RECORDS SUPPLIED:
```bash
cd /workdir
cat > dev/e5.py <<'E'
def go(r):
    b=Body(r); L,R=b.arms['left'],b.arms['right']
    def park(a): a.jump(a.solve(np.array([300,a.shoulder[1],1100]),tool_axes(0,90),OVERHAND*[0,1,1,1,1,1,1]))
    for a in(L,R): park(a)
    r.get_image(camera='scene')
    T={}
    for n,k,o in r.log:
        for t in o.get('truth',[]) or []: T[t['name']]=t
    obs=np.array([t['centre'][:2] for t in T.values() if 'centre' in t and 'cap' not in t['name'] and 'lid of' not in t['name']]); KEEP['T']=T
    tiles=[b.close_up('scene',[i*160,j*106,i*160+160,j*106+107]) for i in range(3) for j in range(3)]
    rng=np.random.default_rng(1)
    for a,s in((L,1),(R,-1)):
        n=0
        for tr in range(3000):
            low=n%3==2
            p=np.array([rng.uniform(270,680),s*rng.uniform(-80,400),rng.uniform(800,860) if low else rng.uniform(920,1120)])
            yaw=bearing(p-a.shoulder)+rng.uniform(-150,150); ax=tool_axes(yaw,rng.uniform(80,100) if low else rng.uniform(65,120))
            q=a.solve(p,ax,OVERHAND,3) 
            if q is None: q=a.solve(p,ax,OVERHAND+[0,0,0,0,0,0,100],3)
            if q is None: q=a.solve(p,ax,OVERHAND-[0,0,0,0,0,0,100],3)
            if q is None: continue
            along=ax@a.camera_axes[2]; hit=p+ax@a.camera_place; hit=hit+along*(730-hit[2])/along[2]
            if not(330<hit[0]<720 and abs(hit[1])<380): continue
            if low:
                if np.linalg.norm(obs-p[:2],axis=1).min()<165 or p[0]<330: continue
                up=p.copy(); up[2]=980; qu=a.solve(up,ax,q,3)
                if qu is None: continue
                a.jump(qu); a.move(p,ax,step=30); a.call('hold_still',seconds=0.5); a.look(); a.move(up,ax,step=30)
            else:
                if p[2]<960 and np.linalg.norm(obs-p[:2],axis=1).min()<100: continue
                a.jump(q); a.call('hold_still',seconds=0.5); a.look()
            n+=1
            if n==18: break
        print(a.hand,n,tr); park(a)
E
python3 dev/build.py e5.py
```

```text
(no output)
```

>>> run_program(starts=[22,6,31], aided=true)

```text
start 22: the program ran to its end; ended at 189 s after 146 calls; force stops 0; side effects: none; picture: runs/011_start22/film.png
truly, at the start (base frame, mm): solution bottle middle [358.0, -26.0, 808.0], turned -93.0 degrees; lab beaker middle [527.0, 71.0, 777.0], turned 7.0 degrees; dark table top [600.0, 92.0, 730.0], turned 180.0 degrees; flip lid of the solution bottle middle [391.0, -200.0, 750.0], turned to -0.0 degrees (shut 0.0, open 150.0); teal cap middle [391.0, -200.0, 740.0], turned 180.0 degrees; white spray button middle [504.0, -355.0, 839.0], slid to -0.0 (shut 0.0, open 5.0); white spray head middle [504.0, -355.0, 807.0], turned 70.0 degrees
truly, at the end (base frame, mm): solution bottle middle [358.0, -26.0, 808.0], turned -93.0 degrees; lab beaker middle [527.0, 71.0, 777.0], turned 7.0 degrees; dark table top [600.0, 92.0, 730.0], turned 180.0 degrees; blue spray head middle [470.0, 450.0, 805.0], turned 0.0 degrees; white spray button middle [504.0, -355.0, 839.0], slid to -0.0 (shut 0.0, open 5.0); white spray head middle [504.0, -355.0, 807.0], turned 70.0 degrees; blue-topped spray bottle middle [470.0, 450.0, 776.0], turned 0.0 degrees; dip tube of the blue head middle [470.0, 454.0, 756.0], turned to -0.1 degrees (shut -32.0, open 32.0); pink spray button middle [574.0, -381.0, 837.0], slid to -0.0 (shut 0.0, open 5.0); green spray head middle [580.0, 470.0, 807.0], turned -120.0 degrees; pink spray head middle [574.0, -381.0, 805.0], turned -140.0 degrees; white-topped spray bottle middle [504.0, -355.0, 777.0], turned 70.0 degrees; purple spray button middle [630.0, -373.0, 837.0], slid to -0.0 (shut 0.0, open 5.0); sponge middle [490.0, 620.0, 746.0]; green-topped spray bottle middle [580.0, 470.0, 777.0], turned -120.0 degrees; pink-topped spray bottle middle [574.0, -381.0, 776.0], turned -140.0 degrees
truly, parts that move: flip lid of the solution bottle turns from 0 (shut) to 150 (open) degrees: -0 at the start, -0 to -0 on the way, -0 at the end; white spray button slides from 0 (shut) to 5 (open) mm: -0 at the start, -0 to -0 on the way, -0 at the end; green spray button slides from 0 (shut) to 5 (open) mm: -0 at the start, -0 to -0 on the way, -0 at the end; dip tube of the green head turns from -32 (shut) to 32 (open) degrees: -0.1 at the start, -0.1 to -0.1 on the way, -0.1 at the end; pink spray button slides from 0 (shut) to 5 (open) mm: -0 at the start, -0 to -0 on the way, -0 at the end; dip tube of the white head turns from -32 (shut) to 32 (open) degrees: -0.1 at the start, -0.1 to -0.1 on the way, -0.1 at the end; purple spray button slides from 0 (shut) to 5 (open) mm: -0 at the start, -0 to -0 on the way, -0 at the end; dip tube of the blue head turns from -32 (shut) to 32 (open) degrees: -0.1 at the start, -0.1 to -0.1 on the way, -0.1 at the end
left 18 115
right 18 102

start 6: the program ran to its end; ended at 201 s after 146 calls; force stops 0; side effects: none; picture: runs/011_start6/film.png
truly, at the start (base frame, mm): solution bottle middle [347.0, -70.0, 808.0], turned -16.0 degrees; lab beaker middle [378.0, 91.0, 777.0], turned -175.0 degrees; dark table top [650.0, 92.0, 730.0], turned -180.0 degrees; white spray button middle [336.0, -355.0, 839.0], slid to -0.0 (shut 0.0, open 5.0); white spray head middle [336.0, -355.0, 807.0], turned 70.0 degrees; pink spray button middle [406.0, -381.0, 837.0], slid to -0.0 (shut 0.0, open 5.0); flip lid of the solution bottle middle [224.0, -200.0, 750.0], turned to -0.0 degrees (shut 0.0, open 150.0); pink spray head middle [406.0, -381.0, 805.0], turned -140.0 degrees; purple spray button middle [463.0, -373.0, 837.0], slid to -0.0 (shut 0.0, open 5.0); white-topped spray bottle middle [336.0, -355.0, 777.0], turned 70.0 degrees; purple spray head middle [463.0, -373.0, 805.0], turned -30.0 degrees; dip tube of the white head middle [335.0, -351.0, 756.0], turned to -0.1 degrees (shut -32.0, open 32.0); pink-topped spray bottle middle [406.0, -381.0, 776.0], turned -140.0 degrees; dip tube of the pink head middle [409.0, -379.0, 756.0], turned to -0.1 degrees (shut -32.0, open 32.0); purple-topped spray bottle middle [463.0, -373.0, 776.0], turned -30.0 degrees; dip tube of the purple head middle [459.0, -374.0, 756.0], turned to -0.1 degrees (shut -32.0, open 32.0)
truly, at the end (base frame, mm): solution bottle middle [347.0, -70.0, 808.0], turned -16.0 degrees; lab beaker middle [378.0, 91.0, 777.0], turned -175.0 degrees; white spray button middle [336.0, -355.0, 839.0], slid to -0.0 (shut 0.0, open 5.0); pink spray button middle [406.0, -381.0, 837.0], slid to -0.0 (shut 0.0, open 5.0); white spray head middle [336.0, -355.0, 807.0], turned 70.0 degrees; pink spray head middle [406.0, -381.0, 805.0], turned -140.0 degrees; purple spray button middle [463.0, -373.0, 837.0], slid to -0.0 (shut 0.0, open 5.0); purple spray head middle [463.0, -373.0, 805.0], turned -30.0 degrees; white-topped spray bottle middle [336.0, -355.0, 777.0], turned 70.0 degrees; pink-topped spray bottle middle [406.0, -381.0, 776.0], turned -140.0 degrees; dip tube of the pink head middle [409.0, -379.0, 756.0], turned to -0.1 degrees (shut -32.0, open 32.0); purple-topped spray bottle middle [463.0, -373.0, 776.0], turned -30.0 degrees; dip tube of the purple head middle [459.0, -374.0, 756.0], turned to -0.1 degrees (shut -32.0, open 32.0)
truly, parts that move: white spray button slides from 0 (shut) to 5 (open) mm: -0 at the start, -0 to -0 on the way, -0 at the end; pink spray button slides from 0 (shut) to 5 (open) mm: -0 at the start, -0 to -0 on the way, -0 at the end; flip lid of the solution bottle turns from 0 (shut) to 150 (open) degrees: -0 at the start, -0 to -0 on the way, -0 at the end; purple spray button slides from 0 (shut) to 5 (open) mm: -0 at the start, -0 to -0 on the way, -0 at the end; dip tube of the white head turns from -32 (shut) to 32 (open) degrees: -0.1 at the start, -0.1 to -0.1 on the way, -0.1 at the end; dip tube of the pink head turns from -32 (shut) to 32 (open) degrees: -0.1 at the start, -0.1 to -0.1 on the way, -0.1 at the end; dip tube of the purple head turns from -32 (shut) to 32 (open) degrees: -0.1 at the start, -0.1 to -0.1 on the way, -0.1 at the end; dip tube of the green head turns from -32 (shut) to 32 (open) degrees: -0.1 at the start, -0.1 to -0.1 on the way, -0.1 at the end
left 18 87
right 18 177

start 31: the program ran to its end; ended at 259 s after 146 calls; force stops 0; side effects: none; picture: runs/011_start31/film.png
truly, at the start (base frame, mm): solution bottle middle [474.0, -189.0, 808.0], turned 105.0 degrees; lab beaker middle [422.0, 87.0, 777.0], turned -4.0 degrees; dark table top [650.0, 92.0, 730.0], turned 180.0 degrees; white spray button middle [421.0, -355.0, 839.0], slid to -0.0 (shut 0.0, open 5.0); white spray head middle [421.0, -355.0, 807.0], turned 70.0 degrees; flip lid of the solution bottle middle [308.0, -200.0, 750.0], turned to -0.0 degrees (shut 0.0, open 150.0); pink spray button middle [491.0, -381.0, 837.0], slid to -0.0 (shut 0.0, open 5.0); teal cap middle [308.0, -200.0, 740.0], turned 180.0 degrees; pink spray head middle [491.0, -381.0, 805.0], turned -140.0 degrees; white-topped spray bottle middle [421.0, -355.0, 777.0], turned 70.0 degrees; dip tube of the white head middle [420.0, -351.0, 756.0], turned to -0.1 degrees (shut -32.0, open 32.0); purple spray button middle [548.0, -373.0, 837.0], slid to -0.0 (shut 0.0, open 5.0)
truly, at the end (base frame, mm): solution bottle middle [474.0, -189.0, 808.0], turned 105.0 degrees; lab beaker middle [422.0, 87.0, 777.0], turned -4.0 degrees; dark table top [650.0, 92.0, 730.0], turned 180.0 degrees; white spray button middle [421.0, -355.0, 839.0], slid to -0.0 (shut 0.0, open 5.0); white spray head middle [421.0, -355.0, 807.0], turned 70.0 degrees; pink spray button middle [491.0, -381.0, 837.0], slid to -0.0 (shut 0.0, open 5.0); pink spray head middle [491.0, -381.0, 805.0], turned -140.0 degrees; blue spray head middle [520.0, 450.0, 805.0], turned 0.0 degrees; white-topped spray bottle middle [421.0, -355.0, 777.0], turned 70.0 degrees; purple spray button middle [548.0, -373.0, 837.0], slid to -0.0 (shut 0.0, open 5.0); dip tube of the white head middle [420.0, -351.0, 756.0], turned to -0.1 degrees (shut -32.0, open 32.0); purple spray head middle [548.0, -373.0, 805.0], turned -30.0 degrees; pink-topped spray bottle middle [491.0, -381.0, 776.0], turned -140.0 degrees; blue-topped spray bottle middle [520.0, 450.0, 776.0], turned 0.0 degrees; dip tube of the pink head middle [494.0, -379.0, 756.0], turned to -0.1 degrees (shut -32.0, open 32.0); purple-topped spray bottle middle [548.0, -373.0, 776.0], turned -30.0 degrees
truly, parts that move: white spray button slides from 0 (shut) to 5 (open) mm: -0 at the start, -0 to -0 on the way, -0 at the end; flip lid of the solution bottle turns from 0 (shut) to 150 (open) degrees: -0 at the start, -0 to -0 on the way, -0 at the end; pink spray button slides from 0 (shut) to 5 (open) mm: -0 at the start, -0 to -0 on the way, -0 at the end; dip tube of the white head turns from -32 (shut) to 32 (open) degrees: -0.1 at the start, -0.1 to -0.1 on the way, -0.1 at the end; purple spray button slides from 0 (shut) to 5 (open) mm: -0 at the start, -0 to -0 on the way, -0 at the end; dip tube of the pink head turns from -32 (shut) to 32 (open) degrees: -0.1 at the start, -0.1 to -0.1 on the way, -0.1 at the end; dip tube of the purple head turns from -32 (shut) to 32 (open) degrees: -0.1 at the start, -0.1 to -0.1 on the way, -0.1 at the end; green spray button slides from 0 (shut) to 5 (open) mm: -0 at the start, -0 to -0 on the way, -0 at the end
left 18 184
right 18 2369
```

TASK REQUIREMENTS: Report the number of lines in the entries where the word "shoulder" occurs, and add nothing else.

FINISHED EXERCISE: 2